Posted by Jolyon 2006.08.05, 14:58
Nah. It’s a big chicken. Early prototype. Didn’t make it to production. Kept crashing.
Posted by dykstraNet 2006.08.06, 12:10
I agree… looks like a chicken. Would be useful to get the translation from the text on top.
Regarding nations and promises… it’s individuals that must fulfill the promises of the nation-state. Propaganda like this gets them pumped up to deliver.

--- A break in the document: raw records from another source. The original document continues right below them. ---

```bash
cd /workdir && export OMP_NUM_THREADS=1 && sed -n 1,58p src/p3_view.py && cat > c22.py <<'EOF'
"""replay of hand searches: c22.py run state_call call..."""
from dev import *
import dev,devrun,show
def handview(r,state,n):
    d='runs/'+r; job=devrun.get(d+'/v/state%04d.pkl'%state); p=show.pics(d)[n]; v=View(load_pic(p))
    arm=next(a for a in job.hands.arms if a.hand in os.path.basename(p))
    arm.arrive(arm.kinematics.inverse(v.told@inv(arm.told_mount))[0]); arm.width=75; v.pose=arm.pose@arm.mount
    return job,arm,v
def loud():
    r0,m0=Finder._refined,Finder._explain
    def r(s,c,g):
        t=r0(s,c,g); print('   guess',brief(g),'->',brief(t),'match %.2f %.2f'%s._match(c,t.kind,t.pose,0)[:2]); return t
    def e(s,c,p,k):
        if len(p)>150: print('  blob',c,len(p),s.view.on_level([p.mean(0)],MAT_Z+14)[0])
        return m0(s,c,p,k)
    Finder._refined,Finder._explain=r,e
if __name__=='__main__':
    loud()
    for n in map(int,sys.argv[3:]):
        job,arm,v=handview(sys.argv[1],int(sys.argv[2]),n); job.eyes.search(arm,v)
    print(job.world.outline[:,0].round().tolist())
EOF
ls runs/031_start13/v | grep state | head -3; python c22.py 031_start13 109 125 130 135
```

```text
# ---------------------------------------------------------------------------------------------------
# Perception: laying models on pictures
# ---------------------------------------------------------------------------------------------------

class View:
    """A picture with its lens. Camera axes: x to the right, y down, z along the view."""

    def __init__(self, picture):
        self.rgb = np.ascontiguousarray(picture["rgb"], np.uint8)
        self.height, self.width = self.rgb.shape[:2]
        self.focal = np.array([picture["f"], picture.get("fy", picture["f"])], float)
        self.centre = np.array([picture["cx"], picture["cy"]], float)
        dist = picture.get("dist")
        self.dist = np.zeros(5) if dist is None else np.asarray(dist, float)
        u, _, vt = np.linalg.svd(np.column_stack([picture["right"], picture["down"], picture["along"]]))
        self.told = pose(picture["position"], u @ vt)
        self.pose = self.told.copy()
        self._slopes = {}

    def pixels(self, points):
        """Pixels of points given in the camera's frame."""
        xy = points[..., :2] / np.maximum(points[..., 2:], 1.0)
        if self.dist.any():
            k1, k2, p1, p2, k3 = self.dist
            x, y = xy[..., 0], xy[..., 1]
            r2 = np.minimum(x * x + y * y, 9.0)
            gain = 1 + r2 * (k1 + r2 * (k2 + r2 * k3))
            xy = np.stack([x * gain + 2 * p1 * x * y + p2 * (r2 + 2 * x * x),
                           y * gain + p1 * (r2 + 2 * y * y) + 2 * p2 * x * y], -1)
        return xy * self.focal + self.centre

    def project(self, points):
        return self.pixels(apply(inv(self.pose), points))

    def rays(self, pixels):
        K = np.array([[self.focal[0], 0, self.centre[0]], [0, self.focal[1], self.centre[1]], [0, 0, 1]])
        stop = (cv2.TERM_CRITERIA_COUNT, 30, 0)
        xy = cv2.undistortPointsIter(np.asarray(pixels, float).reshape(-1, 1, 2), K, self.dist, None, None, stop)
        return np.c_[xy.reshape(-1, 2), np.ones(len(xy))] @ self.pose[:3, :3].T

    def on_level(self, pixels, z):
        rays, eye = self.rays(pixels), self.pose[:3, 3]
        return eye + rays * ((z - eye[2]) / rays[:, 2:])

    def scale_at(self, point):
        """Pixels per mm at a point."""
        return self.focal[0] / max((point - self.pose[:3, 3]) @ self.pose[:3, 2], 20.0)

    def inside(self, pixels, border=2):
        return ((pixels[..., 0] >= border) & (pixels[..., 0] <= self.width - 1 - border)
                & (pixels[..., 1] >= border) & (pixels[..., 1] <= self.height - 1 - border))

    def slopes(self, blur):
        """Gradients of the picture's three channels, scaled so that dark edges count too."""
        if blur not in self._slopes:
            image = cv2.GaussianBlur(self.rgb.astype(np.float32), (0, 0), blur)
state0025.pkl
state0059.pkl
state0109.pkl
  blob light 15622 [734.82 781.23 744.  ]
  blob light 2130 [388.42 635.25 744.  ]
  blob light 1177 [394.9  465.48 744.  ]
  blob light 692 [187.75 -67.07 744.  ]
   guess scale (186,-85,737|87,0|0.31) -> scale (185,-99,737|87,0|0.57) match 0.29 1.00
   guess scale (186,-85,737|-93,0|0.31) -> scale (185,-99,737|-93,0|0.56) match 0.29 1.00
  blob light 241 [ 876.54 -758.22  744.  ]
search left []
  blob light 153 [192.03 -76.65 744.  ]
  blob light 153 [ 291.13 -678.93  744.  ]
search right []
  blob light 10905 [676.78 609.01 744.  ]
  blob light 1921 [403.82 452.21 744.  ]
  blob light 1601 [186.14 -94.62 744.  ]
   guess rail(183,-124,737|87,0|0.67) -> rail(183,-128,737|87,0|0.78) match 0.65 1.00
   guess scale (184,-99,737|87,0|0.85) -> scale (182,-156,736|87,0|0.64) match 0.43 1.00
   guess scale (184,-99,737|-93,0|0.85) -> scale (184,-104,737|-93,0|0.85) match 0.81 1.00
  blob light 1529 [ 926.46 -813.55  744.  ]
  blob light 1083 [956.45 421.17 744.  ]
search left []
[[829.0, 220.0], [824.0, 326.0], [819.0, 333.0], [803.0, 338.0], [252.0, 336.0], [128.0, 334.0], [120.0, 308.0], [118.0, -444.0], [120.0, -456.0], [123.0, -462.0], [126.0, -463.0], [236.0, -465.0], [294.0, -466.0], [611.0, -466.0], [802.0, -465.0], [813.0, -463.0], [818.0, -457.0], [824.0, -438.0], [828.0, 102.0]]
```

Posted by Kristen 2006.08.06, 13:30
The text across the top is the name of the steamship line. Right-to-left, the old fashioned way.
Posted by steve 2006.08.06, 18:13
it’s “osaka commercial shipping company”
Posted by dykstraNet 2006.08.06, 20:32
Evidence to support the chicken theory:
Posted by riccard0 2006.08.30, 21:16
Judging from the little we can see of the tail, it could be a very poorly drawn 鳳凰 (chinese phoenix)….
Posted by delvig 2007.01.10, 12:56
titto. one ugly painted phoenix (fenghuang). it might be a good wish that they never wreck their vessels or something similar as the phoenix never dies and stands for fortune in easternasian cultures. the bird nevertheless seems to me better be ovened and served on a gigantic plate. god, i’m a monster.